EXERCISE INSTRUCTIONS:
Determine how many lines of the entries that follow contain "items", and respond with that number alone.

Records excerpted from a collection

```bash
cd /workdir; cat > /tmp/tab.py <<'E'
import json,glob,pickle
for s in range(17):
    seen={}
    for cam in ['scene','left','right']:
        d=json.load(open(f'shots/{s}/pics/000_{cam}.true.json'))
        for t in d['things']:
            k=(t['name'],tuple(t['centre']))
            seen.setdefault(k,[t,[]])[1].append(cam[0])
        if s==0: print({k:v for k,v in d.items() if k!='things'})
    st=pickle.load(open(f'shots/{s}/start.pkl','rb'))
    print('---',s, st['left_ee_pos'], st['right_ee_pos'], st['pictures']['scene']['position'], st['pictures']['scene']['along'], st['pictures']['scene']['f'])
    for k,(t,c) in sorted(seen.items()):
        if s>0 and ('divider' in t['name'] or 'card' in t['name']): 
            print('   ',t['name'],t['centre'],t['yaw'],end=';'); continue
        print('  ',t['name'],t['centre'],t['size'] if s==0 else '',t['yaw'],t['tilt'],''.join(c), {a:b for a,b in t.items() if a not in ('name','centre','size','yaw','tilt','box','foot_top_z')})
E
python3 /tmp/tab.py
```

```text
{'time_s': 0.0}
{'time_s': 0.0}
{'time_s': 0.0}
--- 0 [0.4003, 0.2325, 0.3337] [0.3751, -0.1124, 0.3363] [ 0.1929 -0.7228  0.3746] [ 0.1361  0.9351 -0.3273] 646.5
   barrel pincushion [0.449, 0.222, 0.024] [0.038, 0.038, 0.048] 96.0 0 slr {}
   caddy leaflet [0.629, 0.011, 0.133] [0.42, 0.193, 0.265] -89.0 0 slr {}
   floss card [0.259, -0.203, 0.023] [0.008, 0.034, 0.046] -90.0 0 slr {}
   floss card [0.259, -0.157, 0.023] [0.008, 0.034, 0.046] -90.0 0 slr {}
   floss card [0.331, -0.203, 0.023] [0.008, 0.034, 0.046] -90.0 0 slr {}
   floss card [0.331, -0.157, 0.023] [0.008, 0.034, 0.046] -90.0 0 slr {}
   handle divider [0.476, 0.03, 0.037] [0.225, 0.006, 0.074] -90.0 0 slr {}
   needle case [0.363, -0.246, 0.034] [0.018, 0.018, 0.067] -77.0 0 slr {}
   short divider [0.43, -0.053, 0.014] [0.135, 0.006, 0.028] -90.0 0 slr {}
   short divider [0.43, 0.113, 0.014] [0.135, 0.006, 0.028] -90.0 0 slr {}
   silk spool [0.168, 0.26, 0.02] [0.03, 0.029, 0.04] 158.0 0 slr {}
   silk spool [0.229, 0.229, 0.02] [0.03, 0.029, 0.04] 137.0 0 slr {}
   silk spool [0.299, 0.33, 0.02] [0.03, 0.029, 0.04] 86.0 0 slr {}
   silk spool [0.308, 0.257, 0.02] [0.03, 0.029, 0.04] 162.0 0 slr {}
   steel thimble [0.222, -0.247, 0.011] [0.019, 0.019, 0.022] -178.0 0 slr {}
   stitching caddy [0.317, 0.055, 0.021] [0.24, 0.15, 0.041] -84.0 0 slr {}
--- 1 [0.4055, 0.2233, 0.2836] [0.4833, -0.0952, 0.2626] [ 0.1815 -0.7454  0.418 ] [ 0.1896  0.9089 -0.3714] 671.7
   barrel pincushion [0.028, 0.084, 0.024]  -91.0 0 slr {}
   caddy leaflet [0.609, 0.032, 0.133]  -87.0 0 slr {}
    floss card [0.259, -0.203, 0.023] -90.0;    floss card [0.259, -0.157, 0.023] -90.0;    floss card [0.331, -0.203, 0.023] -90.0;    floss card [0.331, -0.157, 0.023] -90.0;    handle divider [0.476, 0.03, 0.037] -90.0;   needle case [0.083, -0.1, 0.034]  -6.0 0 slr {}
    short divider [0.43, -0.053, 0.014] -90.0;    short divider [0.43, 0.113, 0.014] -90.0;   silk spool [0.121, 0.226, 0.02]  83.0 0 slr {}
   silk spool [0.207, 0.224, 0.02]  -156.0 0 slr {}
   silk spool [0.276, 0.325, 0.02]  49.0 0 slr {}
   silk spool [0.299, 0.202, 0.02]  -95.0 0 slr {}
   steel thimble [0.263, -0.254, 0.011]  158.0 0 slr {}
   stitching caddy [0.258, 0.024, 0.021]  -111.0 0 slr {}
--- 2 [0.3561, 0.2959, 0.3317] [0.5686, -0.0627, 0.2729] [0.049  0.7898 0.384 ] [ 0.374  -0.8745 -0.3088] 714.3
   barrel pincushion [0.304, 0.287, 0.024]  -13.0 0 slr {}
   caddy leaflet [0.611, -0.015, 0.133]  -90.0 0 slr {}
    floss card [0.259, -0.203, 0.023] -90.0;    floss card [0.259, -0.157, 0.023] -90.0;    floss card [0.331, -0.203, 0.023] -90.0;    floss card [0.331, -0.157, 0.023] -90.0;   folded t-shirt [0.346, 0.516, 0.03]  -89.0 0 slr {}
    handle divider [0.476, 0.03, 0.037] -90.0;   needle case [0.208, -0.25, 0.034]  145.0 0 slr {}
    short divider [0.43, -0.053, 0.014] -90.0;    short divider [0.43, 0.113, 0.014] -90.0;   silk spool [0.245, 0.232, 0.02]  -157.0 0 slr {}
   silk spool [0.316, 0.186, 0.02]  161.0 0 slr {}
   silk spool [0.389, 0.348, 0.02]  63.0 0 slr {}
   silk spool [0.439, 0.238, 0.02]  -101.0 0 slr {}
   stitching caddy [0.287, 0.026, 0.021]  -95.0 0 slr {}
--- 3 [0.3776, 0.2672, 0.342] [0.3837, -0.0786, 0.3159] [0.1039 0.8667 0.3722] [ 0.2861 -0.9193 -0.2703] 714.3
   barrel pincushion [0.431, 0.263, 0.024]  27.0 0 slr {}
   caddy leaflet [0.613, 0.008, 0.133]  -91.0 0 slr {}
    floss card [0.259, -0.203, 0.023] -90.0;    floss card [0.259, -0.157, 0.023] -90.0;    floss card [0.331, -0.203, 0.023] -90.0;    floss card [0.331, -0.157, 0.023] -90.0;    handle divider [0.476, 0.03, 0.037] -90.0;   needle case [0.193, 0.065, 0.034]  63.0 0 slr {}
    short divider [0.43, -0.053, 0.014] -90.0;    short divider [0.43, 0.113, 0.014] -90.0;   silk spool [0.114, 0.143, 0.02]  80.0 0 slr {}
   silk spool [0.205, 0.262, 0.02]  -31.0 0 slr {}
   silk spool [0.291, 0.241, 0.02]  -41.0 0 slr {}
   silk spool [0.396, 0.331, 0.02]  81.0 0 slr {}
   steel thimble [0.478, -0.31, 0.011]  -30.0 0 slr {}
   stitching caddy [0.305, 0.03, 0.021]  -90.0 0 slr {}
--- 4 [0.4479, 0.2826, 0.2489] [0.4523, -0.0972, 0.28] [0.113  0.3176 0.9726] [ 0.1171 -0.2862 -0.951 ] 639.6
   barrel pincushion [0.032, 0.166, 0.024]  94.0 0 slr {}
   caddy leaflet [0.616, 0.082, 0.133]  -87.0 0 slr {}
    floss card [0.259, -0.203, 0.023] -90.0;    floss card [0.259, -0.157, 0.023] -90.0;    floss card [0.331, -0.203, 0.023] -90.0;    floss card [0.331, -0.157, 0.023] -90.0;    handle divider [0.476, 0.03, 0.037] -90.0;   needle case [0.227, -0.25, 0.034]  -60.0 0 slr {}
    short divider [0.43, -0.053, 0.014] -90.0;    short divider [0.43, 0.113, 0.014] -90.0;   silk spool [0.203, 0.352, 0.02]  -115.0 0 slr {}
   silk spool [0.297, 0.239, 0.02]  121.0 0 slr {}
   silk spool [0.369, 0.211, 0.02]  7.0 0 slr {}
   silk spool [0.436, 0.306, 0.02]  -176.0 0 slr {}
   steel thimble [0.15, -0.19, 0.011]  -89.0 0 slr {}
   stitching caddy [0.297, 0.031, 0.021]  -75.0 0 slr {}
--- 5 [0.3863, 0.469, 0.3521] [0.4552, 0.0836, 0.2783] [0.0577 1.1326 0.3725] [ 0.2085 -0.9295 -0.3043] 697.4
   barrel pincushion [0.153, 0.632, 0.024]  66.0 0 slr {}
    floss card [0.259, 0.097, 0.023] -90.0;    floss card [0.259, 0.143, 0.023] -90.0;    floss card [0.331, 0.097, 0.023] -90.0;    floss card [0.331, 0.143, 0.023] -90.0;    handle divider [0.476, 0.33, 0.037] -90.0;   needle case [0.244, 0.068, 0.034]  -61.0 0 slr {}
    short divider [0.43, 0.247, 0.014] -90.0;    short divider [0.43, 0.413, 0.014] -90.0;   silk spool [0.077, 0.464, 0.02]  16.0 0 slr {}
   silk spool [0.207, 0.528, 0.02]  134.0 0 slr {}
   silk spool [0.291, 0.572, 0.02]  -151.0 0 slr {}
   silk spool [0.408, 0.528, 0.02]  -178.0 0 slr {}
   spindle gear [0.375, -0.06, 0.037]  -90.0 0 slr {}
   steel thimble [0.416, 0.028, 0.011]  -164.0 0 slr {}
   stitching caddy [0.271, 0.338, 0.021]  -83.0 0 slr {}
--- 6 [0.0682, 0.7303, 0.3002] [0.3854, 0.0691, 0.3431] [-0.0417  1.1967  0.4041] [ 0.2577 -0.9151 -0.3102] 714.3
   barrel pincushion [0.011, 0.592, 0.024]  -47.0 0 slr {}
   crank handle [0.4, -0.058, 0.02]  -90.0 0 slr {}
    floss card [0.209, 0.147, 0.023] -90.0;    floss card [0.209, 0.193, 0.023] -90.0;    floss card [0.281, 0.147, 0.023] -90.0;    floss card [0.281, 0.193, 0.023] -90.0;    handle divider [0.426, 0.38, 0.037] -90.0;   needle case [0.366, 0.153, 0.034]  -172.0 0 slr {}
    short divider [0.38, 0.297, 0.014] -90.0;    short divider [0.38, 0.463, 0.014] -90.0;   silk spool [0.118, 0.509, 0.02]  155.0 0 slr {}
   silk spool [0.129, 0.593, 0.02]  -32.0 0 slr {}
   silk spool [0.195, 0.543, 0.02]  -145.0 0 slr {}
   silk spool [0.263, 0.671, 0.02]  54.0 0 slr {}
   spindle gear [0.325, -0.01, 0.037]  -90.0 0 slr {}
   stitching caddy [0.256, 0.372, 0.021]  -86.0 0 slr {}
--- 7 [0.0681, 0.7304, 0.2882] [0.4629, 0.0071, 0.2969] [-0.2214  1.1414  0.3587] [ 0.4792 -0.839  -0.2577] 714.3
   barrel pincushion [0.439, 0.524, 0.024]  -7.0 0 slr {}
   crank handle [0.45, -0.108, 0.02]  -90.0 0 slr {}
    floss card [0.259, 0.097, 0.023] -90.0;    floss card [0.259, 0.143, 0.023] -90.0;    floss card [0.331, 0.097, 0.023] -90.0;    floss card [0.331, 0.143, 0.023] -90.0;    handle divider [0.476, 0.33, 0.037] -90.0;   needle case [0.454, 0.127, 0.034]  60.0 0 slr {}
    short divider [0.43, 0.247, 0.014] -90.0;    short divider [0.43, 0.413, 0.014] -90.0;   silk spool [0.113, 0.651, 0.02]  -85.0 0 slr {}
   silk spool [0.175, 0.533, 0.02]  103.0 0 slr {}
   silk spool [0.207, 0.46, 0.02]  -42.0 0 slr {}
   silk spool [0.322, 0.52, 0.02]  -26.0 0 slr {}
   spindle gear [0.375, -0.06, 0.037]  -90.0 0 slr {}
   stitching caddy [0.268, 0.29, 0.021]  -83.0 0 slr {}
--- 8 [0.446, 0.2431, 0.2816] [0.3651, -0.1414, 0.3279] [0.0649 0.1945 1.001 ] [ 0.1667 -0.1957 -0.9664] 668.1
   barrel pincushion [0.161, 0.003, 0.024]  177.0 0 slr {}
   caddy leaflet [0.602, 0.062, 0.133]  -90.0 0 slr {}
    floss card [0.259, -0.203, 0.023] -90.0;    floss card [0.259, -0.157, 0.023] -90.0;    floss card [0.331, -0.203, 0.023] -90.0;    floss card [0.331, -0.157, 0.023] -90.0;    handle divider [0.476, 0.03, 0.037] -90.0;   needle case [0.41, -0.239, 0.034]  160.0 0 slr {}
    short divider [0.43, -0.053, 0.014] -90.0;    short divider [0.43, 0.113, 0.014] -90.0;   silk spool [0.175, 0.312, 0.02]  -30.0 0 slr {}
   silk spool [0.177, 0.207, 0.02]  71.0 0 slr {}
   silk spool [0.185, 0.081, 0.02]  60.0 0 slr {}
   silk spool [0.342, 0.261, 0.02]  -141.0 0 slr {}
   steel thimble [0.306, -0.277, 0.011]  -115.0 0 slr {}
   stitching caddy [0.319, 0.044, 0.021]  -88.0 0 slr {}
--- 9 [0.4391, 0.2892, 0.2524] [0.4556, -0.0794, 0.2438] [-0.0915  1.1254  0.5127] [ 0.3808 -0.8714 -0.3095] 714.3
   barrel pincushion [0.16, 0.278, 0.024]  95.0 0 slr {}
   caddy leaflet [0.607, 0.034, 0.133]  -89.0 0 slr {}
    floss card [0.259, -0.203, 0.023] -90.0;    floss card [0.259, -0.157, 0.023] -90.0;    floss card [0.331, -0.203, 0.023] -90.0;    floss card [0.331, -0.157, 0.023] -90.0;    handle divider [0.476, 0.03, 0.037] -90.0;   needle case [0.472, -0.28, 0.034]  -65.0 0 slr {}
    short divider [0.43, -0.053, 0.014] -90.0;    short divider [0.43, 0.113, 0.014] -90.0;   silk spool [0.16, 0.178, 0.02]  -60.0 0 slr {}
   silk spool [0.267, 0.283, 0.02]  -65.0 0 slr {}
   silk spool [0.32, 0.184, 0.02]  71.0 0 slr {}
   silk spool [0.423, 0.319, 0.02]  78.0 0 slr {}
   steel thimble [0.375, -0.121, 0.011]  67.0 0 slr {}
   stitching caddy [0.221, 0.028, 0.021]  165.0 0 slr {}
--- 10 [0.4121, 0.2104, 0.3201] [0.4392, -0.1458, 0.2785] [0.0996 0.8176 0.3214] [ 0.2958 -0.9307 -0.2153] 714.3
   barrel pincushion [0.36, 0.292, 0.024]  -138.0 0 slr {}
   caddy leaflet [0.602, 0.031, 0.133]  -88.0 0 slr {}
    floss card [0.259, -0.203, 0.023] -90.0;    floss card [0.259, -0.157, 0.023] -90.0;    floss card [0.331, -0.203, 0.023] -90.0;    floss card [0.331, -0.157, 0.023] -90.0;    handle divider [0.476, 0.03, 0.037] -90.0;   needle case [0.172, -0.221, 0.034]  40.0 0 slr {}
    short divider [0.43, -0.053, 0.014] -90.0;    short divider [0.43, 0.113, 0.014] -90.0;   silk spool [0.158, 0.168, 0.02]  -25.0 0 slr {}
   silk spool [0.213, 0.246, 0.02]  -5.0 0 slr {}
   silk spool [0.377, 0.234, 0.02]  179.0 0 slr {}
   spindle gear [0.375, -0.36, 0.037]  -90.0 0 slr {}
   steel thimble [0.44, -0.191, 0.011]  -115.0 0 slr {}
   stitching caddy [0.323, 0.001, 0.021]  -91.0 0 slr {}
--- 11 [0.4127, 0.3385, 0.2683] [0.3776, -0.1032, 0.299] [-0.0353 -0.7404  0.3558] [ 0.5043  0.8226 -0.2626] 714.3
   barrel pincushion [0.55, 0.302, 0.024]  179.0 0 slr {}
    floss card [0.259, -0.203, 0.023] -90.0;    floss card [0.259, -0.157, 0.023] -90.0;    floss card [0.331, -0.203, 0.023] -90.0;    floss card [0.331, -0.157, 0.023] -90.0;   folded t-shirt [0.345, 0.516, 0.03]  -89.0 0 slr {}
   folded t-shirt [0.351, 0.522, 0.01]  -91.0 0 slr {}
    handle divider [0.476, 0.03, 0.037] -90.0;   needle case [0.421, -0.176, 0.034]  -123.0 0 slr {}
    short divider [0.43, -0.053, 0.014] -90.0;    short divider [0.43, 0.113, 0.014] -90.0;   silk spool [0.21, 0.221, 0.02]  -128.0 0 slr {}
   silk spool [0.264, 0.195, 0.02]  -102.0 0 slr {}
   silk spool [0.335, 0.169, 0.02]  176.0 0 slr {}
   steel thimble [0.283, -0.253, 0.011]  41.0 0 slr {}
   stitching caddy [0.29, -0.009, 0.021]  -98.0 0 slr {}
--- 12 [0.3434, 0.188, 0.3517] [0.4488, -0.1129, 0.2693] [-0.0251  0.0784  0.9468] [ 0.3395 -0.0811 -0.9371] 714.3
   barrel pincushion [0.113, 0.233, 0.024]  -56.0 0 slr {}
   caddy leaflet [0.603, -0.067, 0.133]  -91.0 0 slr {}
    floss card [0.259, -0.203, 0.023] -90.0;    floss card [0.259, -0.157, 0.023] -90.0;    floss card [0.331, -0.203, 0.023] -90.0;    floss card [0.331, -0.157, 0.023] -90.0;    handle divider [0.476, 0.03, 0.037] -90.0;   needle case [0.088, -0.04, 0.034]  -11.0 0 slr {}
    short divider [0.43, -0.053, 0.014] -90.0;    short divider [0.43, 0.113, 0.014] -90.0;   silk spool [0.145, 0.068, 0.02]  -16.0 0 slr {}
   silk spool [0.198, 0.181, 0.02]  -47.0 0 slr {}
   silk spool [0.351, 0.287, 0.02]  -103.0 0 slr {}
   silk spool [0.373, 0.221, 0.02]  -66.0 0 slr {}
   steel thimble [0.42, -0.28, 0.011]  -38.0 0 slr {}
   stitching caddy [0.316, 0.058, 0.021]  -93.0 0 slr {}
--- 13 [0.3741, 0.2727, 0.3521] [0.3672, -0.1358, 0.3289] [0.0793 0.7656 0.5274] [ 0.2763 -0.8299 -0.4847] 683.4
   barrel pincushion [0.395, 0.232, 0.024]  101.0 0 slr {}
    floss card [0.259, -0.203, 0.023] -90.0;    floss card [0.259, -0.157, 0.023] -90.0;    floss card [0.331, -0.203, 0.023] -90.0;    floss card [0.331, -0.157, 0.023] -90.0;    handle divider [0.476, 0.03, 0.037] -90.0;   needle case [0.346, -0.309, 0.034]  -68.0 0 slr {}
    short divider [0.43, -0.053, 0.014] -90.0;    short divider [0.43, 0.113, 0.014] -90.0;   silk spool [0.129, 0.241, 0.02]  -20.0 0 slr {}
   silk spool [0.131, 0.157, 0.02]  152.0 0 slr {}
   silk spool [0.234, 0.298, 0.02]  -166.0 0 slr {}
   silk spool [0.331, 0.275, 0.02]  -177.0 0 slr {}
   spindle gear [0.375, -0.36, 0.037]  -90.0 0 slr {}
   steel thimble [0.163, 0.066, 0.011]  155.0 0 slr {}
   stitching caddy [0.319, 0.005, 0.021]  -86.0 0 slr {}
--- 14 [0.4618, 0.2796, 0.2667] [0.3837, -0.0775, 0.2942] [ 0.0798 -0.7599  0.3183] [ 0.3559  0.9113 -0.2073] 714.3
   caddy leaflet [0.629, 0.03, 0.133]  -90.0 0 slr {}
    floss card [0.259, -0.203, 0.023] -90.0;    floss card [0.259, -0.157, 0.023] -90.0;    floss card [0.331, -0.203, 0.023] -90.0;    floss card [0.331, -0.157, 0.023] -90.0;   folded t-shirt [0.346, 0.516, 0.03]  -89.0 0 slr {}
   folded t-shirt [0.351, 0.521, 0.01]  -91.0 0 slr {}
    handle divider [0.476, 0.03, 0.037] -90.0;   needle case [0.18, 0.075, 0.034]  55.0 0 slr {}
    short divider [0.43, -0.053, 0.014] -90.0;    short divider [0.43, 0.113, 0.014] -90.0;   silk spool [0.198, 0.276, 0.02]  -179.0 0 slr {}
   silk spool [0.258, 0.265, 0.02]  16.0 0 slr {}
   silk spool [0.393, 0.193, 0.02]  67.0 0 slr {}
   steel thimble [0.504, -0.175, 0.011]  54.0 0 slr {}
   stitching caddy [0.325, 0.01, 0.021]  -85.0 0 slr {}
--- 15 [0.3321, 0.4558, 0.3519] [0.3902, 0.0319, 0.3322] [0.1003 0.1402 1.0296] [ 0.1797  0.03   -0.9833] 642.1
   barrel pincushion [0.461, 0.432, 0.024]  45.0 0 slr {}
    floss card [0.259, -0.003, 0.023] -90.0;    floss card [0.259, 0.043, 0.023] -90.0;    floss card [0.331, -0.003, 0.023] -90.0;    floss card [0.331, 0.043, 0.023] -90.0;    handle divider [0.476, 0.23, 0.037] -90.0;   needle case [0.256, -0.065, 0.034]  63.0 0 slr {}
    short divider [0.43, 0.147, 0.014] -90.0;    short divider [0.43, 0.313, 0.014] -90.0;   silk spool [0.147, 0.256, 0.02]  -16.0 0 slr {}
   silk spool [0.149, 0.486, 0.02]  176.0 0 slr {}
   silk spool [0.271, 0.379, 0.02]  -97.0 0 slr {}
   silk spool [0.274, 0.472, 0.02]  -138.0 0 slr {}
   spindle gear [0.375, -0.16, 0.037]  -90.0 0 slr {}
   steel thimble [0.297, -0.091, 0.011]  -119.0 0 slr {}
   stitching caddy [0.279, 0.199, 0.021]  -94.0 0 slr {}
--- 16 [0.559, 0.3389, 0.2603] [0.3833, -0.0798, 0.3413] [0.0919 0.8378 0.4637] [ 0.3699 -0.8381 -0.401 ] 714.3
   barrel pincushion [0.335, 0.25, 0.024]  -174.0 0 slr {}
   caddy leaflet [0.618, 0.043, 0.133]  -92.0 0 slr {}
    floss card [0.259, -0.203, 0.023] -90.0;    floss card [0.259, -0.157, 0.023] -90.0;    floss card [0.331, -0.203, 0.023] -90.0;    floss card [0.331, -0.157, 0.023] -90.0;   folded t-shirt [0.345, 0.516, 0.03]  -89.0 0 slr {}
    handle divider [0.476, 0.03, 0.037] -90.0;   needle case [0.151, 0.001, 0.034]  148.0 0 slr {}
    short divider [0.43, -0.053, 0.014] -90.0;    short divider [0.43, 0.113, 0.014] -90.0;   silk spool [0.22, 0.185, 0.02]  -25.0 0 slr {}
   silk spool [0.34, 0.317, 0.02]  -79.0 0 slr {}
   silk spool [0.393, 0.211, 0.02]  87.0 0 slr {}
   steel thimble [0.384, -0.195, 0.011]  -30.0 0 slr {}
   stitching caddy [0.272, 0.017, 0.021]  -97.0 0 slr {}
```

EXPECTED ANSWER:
3